Recommanded Lithium cell Voltage Range, the sumarry :

LiCo: 3.0 to 4.2V

LiPo: 3.0 to 4.2V

LiMn: 3.0 to 4.2V

LiFePO4: 2.5 to 3.6... some say 3.7.. best is 3.65V



The MAX CHARGING VOLTAGE OF THE TS CELL confusion reside about many infos:

-the fact that Thundersky may have forget to update their specs for LiFePO4 that is 3.7V instead of 4.2V max.. since ALL conventionals lithiums charge to 4.2V.. ONLY THE LiFePO4 CHARGE TO 3.7V

-The fact that some are saying that charging a TS cell to 3.7V will not fully give the rated capacity... ( only like 85%)

-We know that overcahrging a lithium cell above the recommanded voltage may make it become indtable and have some plating and damadge it.

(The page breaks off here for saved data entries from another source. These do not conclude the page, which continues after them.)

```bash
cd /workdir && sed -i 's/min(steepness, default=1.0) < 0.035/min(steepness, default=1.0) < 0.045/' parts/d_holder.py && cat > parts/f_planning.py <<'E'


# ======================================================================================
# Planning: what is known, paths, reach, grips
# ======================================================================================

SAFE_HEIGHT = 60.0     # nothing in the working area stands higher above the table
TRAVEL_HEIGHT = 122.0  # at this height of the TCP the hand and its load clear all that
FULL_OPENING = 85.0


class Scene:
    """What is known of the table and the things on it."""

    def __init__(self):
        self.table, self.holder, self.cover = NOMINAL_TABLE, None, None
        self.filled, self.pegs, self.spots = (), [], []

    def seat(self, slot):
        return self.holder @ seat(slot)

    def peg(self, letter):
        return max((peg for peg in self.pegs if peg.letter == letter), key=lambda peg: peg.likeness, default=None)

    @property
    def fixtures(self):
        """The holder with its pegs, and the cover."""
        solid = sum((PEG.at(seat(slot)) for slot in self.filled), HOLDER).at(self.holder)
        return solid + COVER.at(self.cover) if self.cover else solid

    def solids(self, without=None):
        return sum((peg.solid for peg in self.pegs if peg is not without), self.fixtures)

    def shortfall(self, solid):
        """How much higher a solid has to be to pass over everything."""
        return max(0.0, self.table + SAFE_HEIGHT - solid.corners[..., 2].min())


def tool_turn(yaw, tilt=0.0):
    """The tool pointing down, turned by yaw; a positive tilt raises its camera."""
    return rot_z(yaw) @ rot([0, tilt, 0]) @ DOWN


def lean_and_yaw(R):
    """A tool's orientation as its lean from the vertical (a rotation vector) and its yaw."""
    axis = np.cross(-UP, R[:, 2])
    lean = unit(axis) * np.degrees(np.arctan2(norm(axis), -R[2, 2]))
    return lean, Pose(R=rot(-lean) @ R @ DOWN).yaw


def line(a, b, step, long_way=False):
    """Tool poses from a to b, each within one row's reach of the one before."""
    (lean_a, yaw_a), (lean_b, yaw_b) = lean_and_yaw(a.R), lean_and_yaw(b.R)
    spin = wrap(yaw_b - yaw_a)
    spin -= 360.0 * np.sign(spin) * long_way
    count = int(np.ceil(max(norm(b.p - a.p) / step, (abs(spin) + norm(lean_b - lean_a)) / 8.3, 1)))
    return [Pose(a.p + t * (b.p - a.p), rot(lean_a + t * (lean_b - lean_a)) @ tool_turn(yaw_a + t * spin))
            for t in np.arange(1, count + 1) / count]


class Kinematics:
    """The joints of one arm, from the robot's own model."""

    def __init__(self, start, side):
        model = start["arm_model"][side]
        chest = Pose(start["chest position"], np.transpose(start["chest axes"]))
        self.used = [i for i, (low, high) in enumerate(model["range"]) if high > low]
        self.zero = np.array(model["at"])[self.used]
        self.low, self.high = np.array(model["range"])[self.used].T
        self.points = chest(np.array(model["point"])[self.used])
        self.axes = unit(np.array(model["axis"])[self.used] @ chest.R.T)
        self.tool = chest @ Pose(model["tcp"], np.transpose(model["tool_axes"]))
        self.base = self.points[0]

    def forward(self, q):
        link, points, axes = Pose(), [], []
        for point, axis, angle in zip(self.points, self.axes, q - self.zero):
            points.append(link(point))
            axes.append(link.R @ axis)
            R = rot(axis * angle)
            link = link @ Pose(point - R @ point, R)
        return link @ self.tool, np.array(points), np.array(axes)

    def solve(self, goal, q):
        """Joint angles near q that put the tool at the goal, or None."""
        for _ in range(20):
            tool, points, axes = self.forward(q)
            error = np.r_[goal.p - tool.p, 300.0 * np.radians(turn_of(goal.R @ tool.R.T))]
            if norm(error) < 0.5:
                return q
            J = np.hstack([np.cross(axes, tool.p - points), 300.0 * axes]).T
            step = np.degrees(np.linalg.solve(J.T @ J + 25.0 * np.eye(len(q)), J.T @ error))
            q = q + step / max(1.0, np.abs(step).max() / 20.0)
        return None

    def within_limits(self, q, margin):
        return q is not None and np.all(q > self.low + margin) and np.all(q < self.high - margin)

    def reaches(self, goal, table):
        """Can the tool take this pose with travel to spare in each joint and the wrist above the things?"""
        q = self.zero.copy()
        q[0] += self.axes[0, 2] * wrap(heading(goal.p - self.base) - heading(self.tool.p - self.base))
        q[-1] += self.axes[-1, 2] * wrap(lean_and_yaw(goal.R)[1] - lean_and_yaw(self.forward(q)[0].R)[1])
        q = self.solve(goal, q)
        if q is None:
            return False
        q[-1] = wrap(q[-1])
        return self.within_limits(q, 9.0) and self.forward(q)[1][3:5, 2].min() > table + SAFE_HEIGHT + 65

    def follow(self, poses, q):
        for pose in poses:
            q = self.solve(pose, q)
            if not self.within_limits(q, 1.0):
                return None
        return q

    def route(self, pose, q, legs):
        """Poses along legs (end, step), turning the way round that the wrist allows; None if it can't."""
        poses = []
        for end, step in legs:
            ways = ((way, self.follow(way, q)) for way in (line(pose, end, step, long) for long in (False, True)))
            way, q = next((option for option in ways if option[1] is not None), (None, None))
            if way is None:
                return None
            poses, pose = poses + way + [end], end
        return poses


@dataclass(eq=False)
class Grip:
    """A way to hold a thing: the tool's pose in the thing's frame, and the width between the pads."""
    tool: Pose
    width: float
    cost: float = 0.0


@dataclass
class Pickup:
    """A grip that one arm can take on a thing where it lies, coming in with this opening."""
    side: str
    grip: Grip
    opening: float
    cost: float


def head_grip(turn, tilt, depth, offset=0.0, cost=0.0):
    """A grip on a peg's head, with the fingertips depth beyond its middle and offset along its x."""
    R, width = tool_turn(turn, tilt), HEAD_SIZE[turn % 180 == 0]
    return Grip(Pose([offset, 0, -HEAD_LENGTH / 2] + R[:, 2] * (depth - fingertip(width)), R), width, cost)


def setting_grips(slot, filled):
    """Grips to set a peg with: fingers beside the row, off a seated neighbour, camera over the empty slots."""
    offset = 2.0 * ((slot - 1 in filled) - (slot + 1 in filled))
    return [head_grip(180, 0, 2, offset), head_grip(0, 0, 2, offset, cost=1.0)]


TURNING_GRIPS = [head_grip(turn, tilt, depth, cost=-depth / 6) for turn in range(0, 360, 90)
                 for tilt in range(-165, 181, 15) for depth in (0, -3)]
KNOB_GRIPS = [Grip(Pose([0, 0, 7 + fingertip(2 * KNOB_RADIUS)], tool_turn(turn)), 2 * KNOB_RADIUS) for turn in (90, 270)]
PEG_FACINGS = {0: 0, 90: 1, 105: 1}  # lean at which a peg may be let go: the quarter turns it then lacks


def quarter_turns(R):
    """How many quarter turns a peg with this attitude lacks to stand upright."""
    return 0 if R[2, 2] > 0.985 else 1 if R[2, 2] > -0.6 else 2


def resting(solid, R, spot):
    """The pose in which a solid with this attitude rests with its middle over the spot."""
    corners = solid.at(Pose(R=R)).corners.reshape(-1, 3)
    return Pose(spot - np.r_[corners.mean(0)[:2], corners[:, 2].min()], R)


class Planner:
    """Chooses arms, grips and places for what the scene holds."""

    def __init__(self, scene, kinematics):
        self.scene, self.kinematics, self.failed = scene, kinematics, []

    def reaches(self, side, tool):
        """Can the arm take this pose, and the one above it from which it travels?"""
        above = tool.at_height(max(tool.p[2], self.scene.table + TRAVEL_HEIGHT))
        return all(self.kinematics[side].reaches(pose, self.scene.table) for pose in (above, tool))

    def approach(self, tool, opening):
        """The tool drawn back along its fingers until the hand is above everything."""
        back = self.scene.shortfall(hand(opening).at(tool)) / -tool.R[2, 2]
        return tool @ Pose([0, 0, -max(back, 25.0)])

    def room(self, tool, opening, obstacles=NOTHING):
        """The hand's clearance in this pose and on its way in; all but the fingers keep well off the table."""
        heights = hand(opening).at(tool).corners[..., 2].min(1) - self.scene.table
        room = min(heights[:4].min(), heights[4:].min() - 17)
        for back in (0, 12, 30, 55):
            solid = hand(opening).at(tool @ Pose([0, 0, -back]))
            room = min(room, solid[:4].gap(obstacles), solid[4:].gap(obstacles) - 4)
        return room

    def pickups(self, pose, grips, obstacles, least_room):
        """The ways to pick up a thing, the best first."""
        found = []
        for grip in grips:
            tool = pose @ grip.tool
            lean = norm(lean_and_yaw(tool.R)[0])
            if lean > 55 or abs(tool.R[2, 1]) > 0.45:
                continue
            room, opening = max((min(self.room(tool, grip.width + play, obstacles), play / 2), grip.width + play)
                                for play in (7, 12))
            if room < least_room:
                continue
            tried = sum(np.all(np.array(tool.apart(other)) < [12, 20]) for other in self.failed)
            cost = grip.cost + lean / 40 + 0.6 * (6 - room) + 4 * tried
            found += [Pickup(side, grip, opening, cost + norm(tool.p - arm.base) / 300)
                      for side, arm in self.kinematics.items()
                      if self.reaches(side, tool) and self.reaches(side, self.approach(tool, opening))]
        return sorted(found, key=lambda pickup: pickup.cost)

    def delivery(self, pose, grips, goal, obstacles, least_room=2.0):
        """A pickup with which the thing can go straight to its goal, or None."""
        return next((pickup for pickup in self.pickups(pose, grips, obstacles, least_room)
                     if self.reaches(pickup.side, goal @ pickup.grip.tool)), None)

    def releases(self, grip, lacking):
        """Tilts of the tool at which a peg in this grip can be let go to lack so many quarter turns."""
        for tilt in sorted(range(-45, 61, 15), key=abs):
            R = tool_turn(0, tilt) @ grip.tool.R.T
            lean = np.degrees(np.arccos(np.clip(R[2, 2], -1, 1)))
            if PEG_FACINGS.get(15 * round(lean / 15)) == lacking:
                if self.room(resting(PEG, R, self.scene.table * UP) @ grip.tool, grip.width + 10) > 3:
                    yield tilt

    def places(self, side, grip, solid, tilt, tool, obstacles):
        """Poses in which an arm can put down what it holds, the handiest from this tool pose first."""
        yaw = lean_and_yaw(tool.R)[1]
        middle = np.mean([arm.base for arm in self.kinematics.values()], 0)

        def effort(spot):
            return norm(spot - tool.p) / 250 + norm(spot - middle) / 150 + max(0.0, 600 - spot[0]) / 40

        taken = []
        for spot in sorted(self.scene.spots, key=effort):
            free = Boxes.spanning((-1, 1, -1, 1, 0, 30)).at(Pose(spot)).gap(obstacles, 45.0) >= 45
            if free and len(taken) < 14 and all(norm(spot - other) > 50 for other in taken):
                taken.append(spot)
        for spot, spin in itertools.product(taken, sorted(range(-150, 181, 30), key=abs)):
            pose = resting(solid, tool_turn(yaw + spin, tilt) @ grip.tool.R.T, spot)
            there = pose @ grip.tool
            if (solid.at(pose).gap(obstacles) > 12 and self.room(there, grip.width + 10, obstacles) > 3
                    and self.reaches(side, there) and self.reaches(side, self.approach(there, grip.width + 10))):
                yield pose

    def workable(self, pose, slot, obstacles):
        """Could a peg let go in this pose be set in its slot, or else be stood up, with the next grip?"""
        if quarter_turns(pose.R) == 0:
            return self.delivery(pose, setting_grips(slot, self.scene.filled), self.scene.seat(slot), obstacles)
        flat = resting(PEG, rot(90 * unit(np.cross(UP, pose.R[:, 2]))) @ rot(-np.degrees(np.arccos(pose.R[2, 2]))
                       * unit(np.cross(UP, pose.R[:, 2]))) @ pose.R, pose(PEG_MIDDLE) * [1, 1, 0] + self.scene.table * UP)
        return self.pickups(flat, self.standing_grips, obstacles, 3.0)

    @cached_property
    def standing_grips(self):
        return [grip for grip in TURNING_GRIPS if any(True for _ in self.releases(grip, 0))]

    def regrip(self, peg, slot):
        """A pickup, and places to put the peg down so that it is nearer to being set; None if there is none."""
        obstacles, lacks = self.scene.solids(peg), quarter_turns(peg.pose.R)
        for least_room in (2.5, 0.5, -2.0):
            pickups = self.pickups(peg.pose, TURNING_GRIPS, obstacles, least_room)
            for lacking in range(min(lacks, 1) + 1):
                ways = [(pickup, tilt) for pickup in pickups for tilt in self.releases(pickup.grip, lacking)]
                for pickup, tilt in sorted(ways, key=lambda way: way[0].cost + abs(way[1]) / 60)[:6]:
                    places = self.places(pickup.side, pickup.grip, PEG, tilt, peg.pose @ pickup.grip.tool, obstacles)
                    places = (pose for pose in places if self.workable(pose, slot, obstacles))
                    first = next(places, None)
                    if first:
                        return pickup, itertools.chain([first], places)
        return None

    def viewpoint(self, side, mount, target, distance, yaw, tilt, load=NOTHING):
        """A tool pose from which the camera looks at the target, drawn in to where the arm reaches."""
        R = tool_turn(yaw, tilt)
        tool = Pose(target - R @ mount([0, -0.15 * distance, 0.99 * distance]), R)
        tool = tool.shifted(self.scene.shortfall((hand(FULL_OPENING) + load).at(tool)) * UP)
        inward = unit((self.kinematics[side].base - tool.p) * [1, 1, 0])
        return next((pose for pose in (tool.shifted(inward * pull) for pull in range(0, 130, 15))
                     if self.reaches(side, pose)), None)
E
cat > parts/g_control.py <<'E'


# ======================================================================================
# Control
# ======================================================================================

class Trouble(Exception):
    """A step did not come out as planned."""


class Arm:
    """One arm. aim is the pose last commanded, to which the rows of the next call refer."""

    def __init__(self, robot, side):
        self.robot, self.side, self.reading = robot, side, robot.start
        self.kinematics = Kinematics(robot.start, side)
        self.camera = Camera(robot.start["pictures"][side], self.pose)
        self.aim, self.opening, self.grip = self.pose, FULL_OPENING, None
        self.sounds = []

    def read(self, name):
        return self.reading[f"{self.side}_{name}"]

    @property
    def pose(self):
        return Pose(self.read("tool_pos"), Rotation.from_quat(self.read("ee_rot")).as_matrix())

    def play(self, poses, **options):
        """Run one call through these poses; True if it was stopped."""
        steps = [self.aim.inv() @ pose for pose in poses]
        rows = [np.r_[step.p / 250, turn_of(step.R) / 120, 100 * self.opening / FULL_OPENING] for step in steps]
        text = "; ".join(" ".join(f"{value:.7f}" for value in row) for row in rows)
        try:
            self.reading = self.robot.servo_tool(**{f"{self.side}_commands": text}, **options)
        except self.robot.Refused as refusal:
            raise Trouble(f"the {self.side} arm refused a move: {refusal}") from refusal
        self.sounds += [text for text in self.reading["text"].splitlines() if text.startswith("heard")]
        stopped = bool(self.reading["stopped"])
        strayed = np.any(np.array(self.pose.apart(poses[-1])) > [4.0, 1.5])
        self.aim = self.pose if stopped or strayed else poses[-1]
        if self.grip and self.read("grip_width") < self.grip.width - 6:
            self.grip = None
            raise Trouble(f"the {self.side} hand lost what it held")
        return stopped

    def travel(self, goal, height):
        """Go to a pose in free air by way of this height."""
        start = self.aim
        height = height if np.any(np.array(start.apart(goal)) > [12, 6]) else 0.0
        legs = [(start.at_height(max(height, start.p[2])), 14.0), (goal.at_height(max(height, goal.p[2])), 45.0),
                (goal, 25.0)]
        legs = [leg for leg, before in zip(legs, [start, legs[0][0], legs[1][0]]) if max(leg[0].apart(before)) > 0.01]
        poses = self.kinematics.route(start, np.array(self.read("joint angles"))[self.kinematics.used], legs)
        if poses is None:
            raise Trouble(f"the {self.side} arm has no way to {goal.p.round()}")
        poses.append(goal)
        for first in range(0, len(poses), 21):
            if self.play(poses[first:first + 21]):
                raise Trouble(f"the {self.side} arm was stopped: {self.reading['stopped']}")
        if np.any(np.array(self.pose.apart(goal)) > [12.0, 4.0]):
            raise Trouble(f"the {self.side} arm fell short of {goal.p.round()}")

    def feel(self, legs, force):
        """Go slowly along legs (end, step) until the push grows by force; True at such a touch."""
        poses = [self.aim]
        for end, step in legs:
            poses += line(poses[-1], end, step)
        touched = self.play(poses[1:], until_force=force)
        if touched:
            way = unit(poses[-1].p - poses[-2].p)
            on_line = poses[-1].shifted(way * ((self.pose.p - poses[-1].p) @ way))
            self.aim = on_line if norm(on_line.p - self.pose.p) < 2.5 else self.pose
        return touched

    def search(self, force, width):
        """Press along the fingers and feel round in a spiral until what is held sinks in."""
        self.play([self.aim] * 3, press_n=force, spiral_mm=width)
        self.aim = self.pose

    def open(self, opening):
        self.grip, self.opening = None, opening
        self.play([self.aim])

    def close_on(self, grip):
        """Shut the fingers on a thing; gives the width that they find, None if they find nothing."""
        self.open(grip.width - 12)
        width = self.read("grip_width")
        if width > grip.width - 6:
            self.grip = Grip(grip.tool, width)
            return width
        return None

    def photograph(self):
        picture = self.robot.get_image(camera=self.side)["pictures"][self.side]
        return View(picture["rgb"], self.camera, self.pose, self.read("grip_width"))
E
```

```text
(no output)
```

Now here is the arguments:

-Some are assuming that charging the cell until it reach 4.2V and then STOP the charge(no CC-CV mode is used) is the same as charging it in CC-CV to 3.7V and then to cut when current reach C/20 ( conventional chrging method for Lithium) SEE THE ATTACHED GRAPH


But since charging LiFePO4 cell to 4.2V seems to damadge it... Why TS NEVER SPECIFY their SPECIAL voltage or advise people about that particular difference?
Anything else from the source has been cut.